That is, the mythologising of place includes both the idealised and the demonised. Then follows a series of poems on types of imperialism – the sort of anxieties of influence that some Australians feel, with actual ancestry often in another hemisphere, and intellectual ancestry often in U.K. or U.S., these poems feature America, the fur trade, Napoleon, Berrigan, followed by poems about Scotland and Ireland, that is, a short history of the colonised or slaughtered – the poet travels “hatless in the white and shining air” (to quote Berrigan’s ‘A New Old Song’), here the contrast is between an idealised past, an idealised quest and our seemingly less heroic present:

Auntie Elko’s brought photos of the ‘smog-o-the-wilderness‘   that’s
……………………………..the visible realm

‘One Under Bacchus’

and  in ‘Pasties of Iona’:

rather than ‘mekin pilgrimage’ we
drag the cursor over the sacred island &
pants off on the sixth floor
……………………..google the bejesus oot ay it.

The next section has a few ‘love’ poems, followed by a return to Hobart’s settlement, then a Blue Hills sequence (a kind of homage to Laurie Duggan’s neverending Blue Hills) with Aussie attitudes displayed “Europeans – stay in Europe!”: substitute nationality here and we have current government policy in fact – the timelessness of Poetry! – thus showing the nagging ambiguity of Australia’s relation to the rest of world.
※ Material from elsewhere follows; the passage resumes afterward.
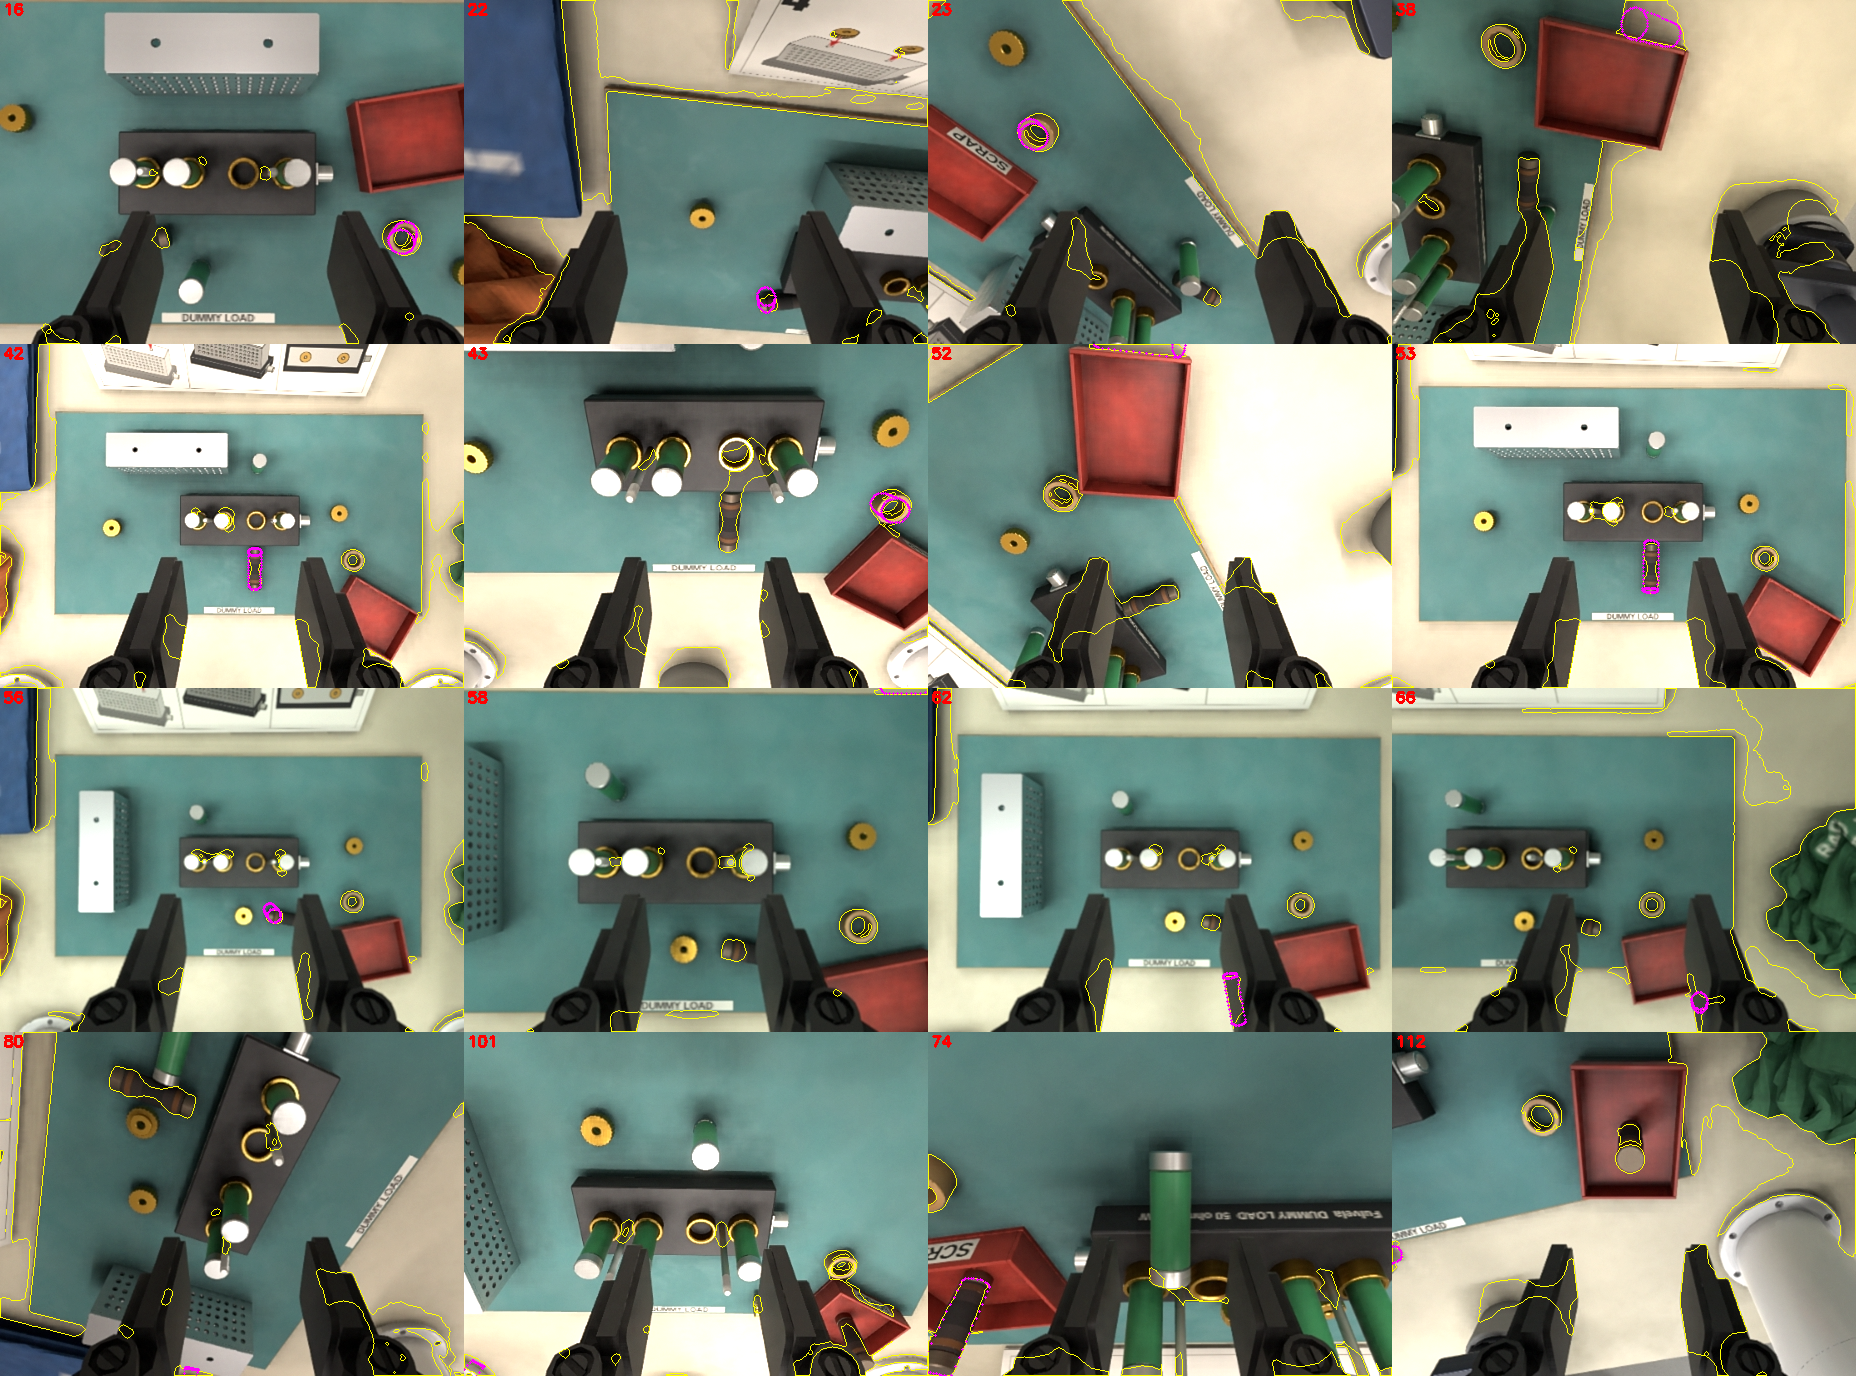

The book finishes with the longest poem  ‘Edward Trouble’. There’s a constant satirising of pretensions to nationalism, and awareness of the lie of a solely British ‘civilisation’ – “Saturday morning upholstered with the silks / and dressinggowns of chinese Australia”, that is, there are constant reminders of the various types of dispossession on which Australia is founded:

……………………..avenging crows
Suggest new hats for the colony.

‘A wedding party’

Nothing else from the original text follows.